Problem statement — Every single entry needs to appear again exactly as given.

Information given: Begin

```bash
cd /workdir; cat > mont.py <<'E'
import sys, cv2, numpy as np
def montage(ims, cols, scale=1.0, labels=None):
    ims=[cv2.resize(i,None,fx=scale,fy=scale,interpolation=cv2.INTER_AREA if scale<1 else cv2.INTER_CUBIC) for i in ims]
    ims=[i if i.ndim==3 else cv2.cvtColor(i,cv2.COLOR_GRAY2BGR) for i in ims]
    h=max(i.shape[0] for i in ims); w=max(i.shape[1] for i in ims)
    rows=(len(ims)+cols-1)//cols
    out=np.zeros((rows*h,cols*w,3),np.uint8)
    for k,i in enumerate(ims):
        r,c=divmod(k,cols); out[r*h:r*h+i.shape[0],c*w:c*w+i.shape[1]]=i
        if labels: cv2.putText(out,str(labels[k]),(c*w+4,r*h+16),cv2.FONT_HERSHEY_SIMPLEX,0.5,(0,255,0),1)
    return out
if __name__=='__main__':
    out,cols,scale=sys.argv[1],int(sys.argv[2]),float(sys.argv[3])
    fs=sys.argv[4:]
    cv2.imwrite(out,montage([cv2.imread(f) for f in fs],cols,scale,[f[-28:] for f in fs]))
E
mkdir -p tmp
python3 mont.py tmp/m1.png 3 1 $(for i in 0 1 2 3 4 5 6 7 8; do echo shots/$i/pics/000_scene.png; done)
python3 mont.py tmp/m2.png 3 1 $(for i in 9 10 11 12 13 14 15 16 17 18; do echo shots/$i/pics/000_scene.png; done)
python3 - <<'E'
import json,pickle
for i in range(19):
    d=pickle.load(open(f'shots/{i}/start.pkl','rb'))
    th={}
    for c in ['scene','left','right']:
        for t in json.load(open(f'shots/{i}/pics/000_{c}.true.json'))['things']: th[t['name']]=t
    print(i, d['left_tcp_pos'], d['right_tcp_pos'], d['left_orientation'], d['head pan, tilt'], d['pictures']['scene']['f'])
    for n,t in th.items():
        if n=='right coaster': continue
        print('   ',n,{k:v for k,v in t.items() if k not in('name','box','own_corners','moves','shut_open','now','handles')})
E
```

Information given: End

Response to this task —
```bash
cd /workdir; cat > mont.py <<'E'
import sys, cv2, numpy as np
def montage(ims, cols, scale=1.0, labels=None):
    ims=[cv2.resize(i,None,fx=scale,fy=scale,interpolation=cv2.INTER_AREA if scale<1 else cv2.INTER_CUBIC) for i in ims]
    ims=[i if i.ndim==3 else cv2.cvtColor(i,cv2.COLOR_GRAY2BGR) for i in ims]
    h=max(i.shape[0] for i in ims); w=max(i.shape[1] for i in ims)
    rows=(len(ims)+cols-1)//cols
    out=np.zeros((rows*h,cols*w,3),np.uint8)
    for k,i in enumerate(ims):
        r,c=divmod(k,cols); out[r*h:r*h+i.shape[0],c*w:c*w+i.shape[1]]=i
        if labels: cv2.putText(out,str(labels[k]),(c*w+4,r*h+16),cv2.FONT_HERSHEY_SIMPLEX,0.5,(0,255,0),1)
    return out
if __name__=='__main__':
    out,cols,scale=sys.argv[1],int(sys.argv[2]),float(sys.argv[3])
    fs=sys.argv[4:]
    cv2.imwrite(out,montage([cv2.imread(f) for f in fs],cols,scale,[f[-28:] for f in fs]))
E
mkdir -p tmp
python3 mont.py tmp/m1.png 3 1 $(for i in 0 1 2 3 4 5 6 7 8; do echo shots/$i/pics/000_scene.png; done)
python3 mont.py tmp/m2.png 3 1 $(for i in 9 10 11 12 13 14 15 16 17 18; do echo shots/$i/pics/000_scene.png; done)
python3 - <<'E'
import json,pickle
for i in range(19):
    d=pickle.load(open(f'shots/{i}/start.pkl','rb'))
    th={}
    for c in ['scene','left','right']:
        for t in json.load(open(f'shots/{i}/pics/000_{c}.true.json'))['things']: th[t['name']]=t
    print(i, d['left_tcp_pos'], d['right_tcp_pos'], d['left_orientation'], d['head pan, tilt'], d['pictures']['scene']['f'])
    for n,t in th.items():
        if n=='right coaster': continue
        print('   ',n,{k:v for k,v in t.items() if k not in('name','box','own_corners','moves','shut_open','now','handles')})
E
```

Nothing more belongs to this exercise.